I’m posting this update on my mental illness journey on the day of my third psych and therapy appointments. I’ve officially been in treatment for 3 months today and I’ve been sober for 5 months today.I’ve been very open in the struggles during the past year as I’ve dealt with my mental illnesses. I have always felt that people need to talk openly about mental health issues to help normalize them and remove the stigma surrounding the mentally ill and the treatments we receive to deal with them.
This time last year my life was in shambles. I was drinking heavily every day; my depression and anxiety were out of control and I was hearing voices. I would frequently fly into rages and end up throwing things while screaming and crying. Daily arguments were my normal. I was considering self-harm again even though I have 7 years clean. I was headed down a dark path and I knew I needed help.
I started the anti-psychotic Latuda in March by my PCP and began looking for a psych doctor in my town shortly after for specialized care. I was wait listed by several clinics so my only option was to suffer or go to the ER if I went into crisis- which I did several times over the summer. I sent the nights sitting up hallucinating and quickly cycling through bipolar highs and lows. My anxiety became crippling. I no longer found joy in anything.
My youngest baby was born in May and was brought home early June. By this point I was struggling to find a reason to keep going but when my god mom put that little ball of fluff in my arms that day I suddenly found a reason to hang on. Sometimes you don’t want to continue to fight for yourself. You need someone else to make you keep fighting. I went to the emergency room the next week and was evaluated. My Latuda was increased and after a few days I started to feel a bit of peace.

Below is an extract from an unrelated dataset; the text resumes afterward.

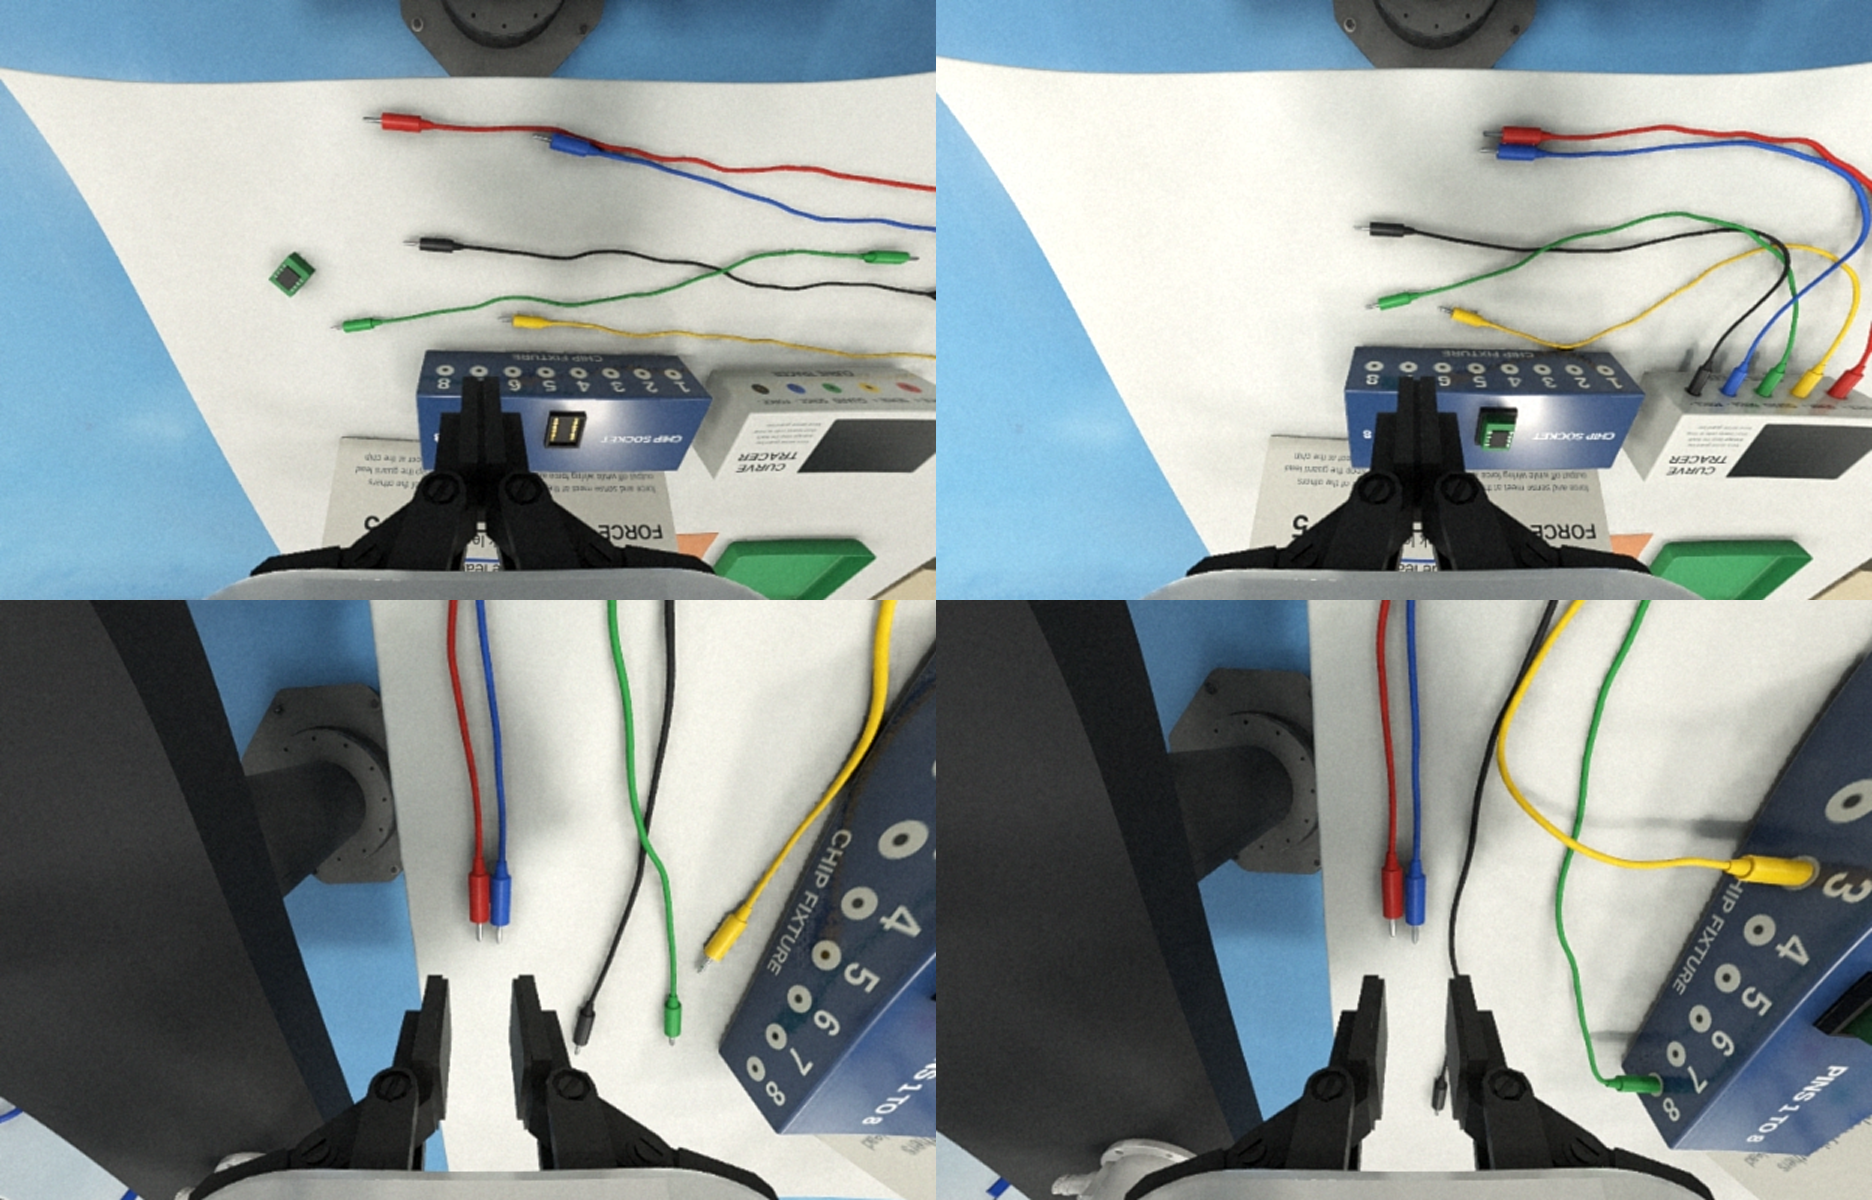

My peace was short lived however and I was quickly back in crisis and in desperate need of a permanent doctor. I called every clinic in a 50-mile radius. It took until November to find an opening for a doctor and therapist but the wait was well worth the wait.
My first appointment was November 2nd. I was started on a combination of 3 different medications: Lexapro, Buspirone and Abilify. when I went back for my second appointment a few weeks later, we started playing switch-a-pill. that’s the game you play with your psychiatrist when you are trying to get your medication cocktail just right. It can be a long game and full of so many wrong tries before you get to something that helps.
We ended up switching the Abilify for Seroquel and I spent an hour trying to not cry as I talked about my biological father who abused me and the family who disowned me for being gay.
I am not a fan of having to sit in that chair for an hour and talk to my therapist. I never have liked to be vulnerable to people and having to open myself up to a stranger feels so foreign. People keep telling me that it gets easier but I just don’t know if it ever will for me.
The differences between last year and this year are night and day: I’m finally sleeping again and I’ve noticed quite a difference in the number of manic episodes that I used to experience. I’ve stared exercising regularly and I’m sticking to a consistent writing schedule. I no longer have daily arguments with my family and I have even opened my mind up to the possibility of dating again if I were to find the right girl. I am outgoing and social with friends again and no longer blow off plans like I did in the past.
I still have bad days and my meds aren’t quite there yet but it’s a start. I know that I can’t cure my mental illnesses but I’m taking the necessary steps to better manage them. I’m so looking forward to finishing getting my mental illnesses under control and regaining my life again.